We had an idiocy with ‘stranger danger’ last week in our local park.
This is a park where my wife takes the younger one regularly.
This day they were having a ‘picnic’ and were surrounded by a swarm of little Orthodox Jewish children(1) around 3 years old all pointing and shouting ‘stranger!’ at my wife and son. And what did the mothers in the park do? They either ignored them (wow! That noise sure did make the parents notice) or they praised them.
Both of our kids already know (even at 2.5 for the younger) that talking to strangers is fine, and going with them anywhere is not.

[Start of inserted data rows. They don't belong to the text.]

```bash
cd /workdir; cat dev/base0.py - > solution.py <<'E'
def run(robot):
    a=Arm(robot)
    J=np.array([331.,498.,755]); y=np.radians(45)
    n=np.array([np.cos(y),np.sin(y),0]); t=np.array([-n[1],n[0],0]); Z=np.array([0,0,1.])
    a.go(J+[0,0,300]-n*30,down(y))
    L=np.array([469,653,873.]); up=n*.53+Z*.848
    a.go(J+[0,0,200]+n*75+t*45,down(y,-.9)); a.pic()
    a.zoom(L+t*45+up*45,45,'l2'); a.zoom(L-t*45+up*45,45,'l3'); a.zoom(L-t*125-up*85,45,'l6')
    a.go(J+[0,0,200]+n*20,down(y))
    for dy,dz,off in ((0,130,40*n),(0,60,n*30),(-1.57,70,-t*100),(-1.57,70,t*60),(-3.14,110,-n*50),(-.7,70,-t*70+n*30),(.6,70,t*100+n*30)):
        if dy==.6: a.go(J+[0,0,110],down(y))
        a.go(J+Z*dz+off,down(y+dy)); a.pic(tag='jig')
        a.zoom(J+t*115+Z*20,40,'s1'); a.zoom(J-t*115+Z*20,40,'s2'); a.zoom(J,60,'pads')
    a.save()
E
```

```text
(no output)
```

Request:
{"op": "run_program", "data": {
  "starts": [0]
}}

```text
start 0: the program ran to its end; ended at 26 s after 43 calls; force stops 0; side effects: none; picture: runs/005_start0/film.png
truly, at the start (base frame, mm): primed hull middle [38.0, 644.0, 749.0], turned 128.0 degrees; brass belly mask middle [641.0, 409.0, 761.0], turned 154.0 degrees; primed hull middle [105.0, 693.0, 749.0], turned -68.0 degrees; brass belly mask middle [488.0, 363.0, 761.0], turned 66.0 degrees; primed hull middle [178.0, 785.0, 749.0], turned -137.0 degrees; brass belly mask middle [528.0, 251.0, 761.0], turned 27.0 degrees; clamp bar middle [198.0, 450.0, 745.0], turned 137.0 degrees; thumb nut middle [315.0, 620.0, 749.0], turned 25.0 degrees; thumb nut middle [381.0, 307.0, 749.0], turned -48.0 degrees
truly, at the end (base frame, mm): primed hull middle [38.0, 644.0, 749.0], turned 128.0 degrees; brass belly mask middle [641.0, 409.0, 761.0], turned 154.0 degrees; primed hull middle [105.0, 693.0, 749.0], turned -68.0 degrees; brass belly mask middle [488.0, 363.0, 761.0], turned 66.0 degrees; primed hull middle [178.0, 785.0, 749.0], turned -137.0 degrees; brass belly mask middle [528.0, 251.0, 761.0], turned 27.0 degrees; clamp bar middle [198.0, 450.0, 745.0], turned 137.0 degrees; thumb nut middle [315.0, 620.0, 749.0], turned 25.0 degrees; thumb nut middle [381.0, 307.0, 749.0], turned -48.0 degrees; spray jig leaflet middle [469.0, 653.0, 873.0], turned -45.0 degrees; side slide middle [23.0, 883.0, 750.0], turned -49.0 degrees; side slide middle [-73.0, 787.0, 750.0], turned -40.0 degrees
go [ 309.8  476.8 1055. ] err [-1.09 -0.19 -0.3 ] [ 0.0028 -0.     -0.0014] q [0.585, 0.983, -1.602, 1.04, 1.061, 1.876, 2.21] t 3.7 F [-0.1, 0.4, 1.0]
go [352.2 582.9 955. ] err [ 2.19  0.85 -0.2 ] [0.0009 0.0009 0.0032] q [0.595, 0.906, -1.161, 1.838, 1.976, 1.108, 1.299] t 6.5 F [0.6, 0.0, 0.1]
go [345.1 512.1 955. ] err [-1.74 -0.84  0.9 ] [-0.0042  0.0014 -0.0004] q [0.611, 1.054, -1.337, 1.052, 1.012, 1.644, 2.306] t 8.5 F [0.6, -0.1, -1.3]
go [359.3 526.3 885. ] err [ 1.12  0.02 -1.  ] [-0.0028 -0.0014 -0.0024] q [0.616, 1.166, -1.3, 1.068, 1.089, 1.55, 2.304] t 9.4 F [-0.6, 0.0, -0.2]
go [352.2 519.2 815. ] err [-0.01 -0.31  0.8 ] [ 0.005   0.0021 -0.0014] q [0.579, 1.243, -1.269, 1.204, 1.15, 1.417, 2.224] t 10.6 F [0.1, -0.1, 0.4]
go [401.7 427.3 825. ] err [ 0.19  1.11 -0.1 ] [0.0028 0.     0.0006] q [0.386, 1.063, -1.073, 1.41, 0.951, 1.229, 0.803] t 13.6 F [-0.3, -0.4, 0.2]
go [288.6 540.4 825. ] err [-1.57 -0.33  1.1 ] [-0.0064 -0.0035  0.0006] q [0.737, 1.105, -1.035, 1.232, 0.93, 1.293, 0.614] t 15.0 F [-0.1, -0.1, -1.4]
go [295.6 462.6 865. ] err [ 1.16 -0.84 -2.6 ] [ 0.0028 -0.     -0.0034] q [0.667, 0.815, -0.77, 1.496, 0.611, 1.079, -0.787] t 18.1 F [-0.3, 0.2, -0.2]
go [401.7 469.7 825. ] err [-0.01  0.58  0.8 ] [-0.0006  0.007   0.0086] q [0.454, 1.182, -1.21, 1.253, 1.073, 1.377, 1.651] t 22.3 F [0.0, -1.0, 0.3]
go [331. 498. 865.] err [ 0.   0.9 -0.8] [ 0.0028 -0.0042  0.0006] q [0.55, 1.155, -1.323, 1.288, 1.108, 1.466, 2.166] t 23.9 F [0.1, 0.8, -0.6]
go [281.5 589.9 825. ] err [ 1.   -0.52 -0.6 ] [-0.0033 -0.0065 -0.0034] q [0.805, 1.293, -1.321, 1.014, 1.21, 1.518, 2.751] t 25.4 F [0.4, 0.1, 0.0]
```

I’m glad that it was my more gentle wife there, as I would have probably lit into the sheeple parents on reality. Not that it would help. 🙁
(1) yes the fact that the children is Orthodox is important, as the local community is very heavy into helicopter parenting. This is not a single instance, but the most egregious of the recent actions observed.
Teaching stranger danger, especially to school aged children, is also contradictory.
Just a few of the people who are *strangers*:
Bus driver
Teacher
Teacher’s aide
Lunch Lady
Other students
Crossing Guard
Policeman
Fireman
Ambulance Driver
Your child will soon understand that they are meant to talk to strangers, daily, as part of this thing called education and living in a normal society. And you the parent who preaches “Don’t talk to strangers” are the idiot and your kid will now question what other stupid advise you are doling out.
Talk to strangers, just don’t go anywhere with strangers.
Recently I noticed that my 5 yr old granddaughter was less inclined to talk with new people or be friendly she already had some contact with or was being introduced to which made the person uncomfortable and was embarrassing for my daughter.
My daughter had noticed this too and it had become a problem.
We talked it over with her and it turned out she had been given the “stranger danger” talk by her school teacher.
@Elizabeth
I just bookmarked that article for use in the future. Best article in the world to use as a rebuttal for the parents who stress that stranger danger tactics don’t have a negative impact on the safety of children.
On the flip side, a little off topic: Just saw this video on Right This Minute:
http://www.rightthisminute.com/video/rtmtv-little-boy-flags-down-police-officers-game-basketball
How awesome is that?!?!?!
I’ve yet to actually see a single child safety program that still advocates the simple “Don’t talk to strangers!” mantra. The experts seem to have weeded it out years ago. It’s the parents that cling to it.
Today is the birthday of a boy who dropped out of school at age eight to help support his family after his father died. He worked on the streets of New York City. This was years ago–the streets were less safe then. He sold newspapers, busked, and sang with a blind begged (an adult–presumably a stranger when they first met) on the Bowery–a rough neighborhood). A boy like that was considered “plucky” in those days–he was born in 1888.
Were children safer then because the world was safer? Heck, no! They were safer because they were used to being ALIVE in the world in which they lived. What has become of us, that we and our kids live our lives in seclusion and haven’t a clue what our inner cities are like or how people like ourselves–they are not a different species!–live.
It’s too bad that little boy had to do that. I support CHILD LABOR LAWS and FOUR YEARS OF COLLEGE FOR EVERY KID IN AMERICA WHO WANTS IT. An educated population would hold better-paying jobs and pay more taxes and we’d all live better and all the cities would be safe…
The little boy was Irving Berlin, who wrote WHITE CHRISTMAS and EASTER PARADE. His father who died was a Cantor, but the child never had a chance to learn to read or write music. Good thing for little Irving he didn’t live in Silver Springs, MD.
Encouraging that at least in Belgium people can move on, while in some other countries people remain victims of the past. There are several Belgian photographers who still photograph children nude, and at least one offers workshops for other photographers. That’s probably hard to believe in certain other countries.